Il segreto di questa notte ha la forma del paradosso: Dio manda suo Figlio come un bambino, che ha bisogno delle cure di una donna e un uomo, per dirci che è nostro Padre e madre, che si prende cura di noi, che non ci lascia soli nelle difficoltà, che soffre con noi. Viene in un bambino che ha bisogno di essere abbracciato, protetto, difeso e amato, per dirci che è Lui ad abbracciare noi, che - anche da adulti - siamo figli bisognosi di essere amati, protetti, difesi.
Allora, forse, ci sembra di capire da dove vengono la guerra, la violenza, la prepotenza, l'ingiustizia: nascono nel nostro cuore quando non ci lasciamo abbracciare da Dio, quando non ci lasciamo amare; e perdiamo la fiducia e la forza di cui siamo capaci per trasformare il mondo, per amare gli altri. Senza questo amore diventiamo paurosi, chiusi, cattivi, e siamo capaci di ferire, di fare del male. Quando riusciamo a fare posto in noi alla “divina dolcezza”, allora una strada si apre: non la scalata ad una vetta impossibile, ma un cammino quotidiano, con le sue gioie e difficoltà: nella nostra famiglia, nella comunità dove viviamo, in questo nostro mondo, che Dio ha creato e ha messo nelle nostre mani.
San Paolo scrivendo a Tito medita sul mistero dell'incarnazione e sulle conseguenze per chi ad esso si apre: è apparsa la grazia di Dio, il suo amore, che porta salvezza a tutti gli uomini. Ci insegna a rinnegare l'empietà e i desideri mondani: cioè ci guarisce dalla paura che ci rende chiusi, egoisti, cattivi. Ci insegna a vivere in questo mondo con sobrietà: cioè con misura, non con pretese onnipotenti.

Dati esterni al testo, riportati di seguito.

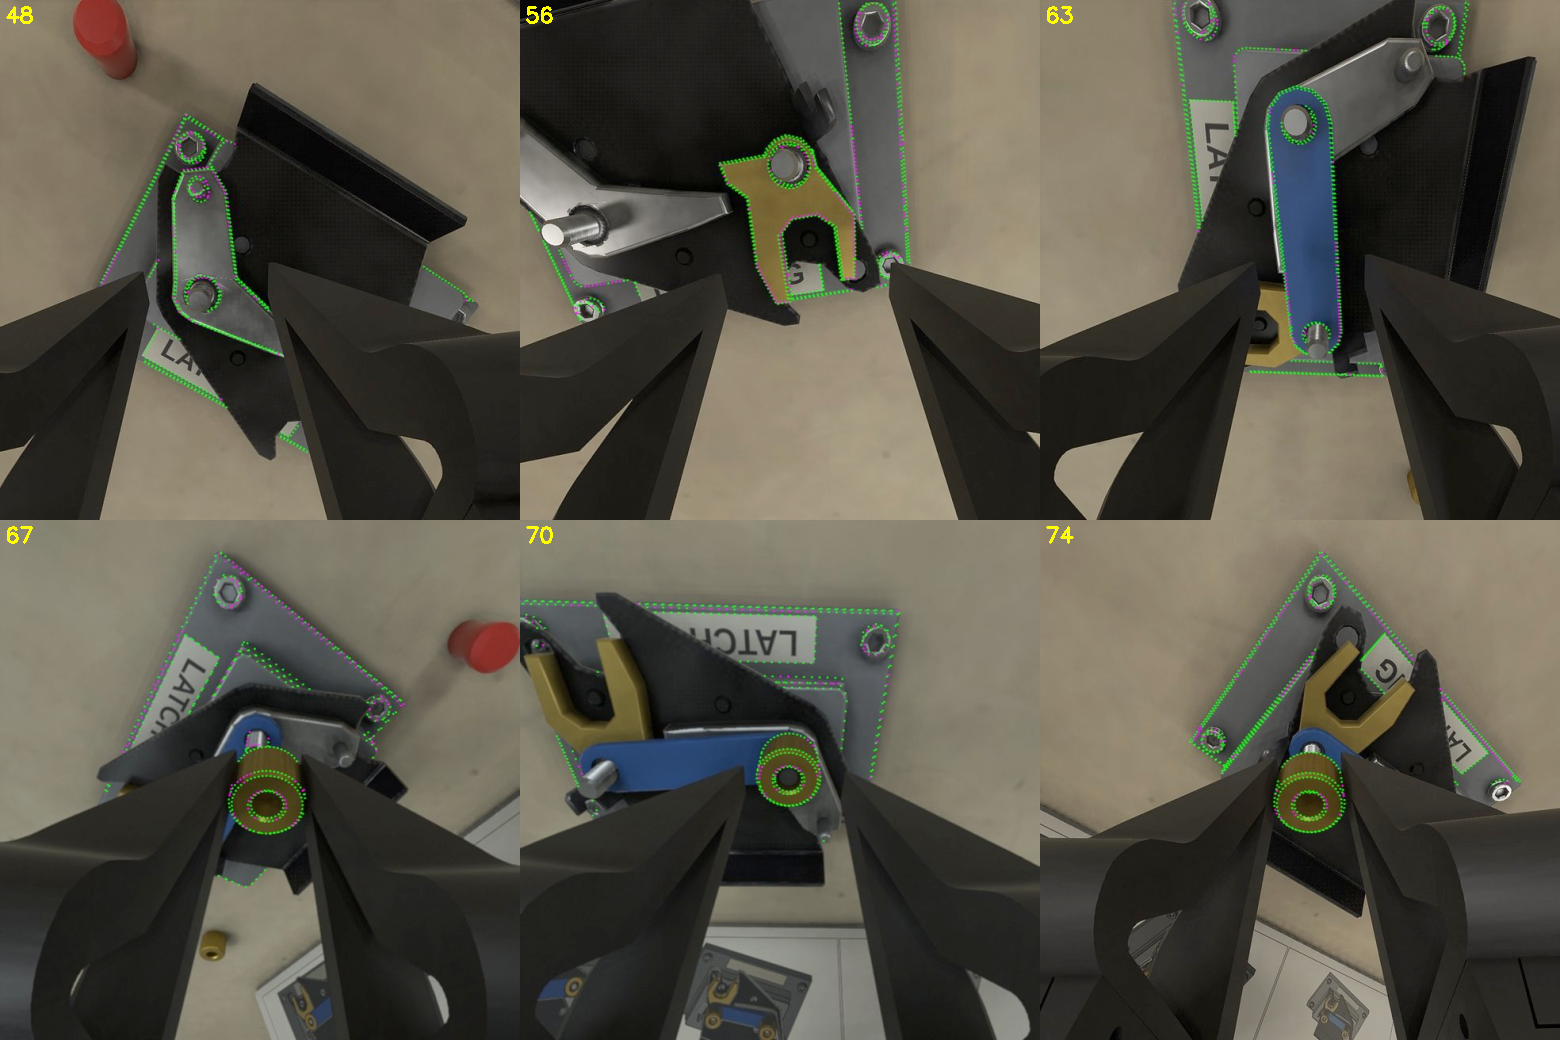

A vivere con giustizia: cioè rispettando gli altri come vogliamo che rispettino noi. A vivere con pietà: cioè con fede, senza sentirci padroni della nostra vita, ma destinatari di un dono di amore che, pur andando al di là delle nostre capacità di comprendere, è stato messo nelle nostre mani per rinnovare la nostra gioia e la capacità di donarci senza riserve alla vita, agli altri.